当初からの目的地、週末しか開かない小さな店だ。ドライブデートといっても古書店を目指すというのが、自分たちらしくていいと綾花は思う。
コインパーキングに車を駐め、住宅街の細い道を抜けると、白い壁に蔦のからまる古びた建物が見えてくる。
控えめな看板には『古書 月舟』と記されていた。
かつて一度
、訪れたきりだが、その印象は鮮明に残っている。
「着きましたね」
わかっていることだが確認せずにはいられなかった。綾花の意思が伝わったか、
「うん。今日はやってるみたいだ」
と珪もしっかりとうなずく。
ホームページやSNSはおろか、そもそもインターネット上に情報のない店だ。開いているかどうかは、足を運んでたしかめるしかない。最初の遭遇からして偶然だった。倉庫かと思った建物が、れっきとした店舗だったのだから。
木製のドアを押すと、馥郁たる紙の匂いがふたりを迎えた。昼下がりの光が細い窓から差し込み、棚に並ぶ本の背を照らしている。
古書店は、一般の書店とはルールが異なる。並び方に決まりはなく、店ごとの個性が色濃く反映されるのだ。
入ってすぐはベストセラー、そのすぐ近くには雑誌……といった定石は古書店にはない。希少本を最前列に飾る店もあれば、大量の歴史書で迎撃してくる店もある。特定の出版社の小説ばかりで目が回りそうになる店、在庫の半分がアイドル雑誌という店、BL同人誌では追随を許さない店だってあるのだ。
そして『月舟』といえば、写真集だ。
綾花は真っ先に写真集のコーナーへ足を向けた。並んだ本の中に、思い描いていた名前を見つけ、思わず声を詰まらせる。
「こ、こ、こ、これ……!」
まさか現存しているなんて。
棚から引き抜いたのは、有名な猫写真家の絶版写真集だった。
表紙に描かれたにゃんこの無邪気な瞳がこちらを見返してくる。めくってみると、本当に素敵な写真ばかりで失神しそうになる。
写真のレベルは高く、写真家も有名なので売れる要素はあったと思うのだが、不幸にして出版社が倒産し、全国に本が流通することはなかったという。写真家は別の出版社を当たろうとしていたようだが、話が実現する前に亡くなってしまった。ゆえに本作は文字通り幻の一冊となった。知る人もそう多くはない。

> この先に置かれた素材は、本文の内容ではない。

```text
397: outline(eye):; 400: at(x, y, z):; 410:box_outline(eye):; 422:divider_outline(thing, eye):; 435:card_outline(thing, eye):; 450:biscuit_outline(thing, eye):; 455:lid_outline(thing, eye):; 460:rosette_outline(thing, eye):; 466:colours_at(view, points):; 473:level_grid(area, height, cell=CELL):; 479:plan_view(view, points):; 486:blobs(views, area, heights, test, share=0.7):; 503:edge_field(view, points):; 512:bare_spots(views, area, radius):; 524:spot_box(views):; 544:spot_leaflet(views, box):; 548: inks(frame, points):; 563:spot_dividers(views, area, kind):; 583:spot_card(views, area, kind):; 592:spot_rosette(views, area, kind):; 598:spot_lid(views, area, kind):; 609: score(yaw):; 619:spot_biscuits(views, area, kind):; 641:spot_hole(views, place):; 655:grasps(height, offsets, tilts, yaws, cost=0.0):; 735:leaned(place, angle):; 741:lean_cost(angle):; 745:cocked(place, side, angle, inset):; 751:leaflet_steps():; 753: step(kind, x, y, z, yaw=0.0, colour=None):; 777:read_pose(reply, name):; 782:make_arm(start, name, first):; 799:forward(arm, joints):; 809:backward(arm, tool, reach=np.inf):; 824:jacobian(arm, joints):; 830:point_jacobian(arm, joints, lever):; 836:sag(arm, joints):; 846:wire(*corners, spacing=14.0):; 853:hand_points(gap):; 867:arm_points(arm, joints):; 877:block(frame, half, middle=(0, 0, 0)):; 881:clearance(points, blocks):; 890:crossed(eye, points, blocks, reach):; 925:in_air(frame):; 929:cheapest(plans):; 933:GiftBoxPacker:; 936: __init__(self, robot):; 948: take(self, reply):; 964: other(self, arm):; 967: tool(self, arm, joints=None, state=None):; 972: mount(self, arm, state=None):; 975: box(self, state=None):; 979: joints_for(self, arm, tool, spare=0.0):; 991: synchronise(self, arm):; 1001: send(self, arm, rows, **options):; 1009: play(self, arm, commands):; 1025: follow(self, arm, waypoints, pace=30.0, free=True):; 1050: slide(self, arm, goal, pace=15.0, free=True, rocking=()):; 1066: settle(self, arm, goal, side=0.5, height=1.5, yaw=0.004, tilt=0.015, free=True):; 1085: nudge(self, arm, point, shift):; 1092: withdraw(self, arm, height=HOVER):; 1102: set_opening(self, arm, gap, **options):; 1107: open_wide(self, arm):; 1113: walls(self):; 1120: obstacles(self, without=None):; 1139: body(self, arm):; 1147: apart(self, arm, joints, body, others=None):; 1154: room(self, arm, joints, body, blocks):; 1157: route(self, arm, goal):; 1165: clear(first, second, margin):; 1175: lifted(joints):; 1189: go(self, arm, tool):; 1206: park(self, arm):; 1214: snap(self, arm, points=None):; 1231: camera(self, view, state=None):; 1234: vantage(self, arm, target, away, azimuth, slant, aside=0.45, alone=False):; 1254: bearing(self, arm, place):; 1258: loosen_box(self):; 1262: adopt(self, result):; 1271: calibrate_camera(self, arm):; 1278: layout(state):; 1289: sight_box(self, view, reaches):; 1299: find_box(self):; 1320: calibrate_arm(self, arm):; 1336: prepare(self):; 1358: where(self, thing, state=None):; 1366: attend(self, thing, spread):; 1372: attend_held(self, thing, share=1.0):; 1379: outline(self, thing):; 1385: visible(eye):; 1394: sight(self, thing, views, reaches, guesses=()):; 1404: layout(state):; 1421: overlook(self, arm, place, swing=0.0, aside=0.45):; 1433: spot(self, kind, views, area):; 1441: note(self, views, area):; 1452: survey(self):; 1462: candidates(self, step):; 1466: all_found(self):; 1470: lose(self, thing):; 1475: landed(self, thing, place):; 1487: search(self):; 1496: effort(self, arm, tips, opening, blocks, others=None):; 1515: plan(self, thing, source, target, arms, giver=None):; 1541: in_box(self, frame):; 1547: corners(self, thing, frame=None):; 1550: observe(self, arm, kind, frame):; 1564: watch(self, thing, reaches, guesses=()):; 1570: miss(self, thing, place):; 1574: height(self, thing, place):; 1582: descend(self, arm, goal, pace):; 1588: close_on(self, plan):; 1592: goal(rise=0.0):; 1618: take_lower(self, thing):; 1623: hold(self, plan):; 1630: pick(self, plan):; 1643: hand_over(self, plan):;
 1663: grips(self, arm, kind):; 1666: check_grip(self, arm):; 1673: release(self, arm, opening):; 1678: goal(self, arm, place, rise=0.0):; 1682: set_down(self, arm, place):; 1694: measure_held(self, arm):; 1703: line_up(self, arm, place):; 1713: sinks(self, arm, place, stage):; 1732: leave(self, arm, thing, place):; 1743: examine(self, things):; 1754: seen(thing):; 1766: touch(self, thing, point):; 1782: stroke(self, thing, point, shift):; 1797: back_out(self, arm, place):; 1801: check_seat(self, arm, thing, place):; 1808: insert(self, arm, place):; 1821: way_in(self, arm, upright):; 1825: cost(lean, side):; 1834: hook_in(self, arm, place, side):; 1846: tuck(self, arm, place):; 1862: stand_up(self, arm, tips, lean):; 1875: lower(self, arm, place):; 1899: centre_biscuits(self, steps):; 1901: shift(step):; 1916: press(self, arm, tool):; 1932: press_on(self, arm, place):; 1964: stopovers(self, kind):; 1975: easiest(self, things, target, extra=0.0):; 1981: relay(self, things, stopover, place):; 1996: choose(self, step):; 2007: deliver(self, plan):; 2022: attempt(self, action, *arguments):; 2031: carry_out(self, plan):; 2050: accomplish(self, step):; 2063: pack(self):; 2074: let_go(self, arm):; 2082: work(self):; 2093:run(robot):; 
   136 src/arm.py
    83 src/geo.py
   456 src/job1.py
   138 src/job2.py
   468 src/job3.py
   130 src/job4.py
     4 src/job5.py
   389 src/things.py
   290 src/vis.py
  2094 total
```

綾花はこの写真集をずっと探していた。前回来店時は見つからなかったし、インターネットの情報でもヒット数はゼロだった。
ところが今日、しかも店に来るなり見つかったのだ。まるで本が、綾花を待っていたかのように。
「即買いです」
そう言って両腕で抱きしめるように写真集を抱える綾花を、珪は少し驚いた顔で見ていたが、すぐに口元をほころばせた。
「電撃作戦だね」
などと不思議な表現で評価する。
かくいう珪もまた、まもなく詩集の棚に足を止めたのだった。古びた背表紙を指でなぞりながら、ある一冊を取り出す。
「これ……学生の頃に図書室で読んだ詩集だ」
声がわずかに昂(たか)ぶっていた。
「もちろん絶版だよ。ほとんど部数が出回らなかったからね。その後文庫で再版されたけど、いくつかの詩が割愛されていたから。原本で見つかったのは幸いだ」
珪の声がはずんでいる。
とにかく買うことを優先したくて、結局、その日はほとんど店内をめぐることもなくレジに向かった。綾花も、珪もだ。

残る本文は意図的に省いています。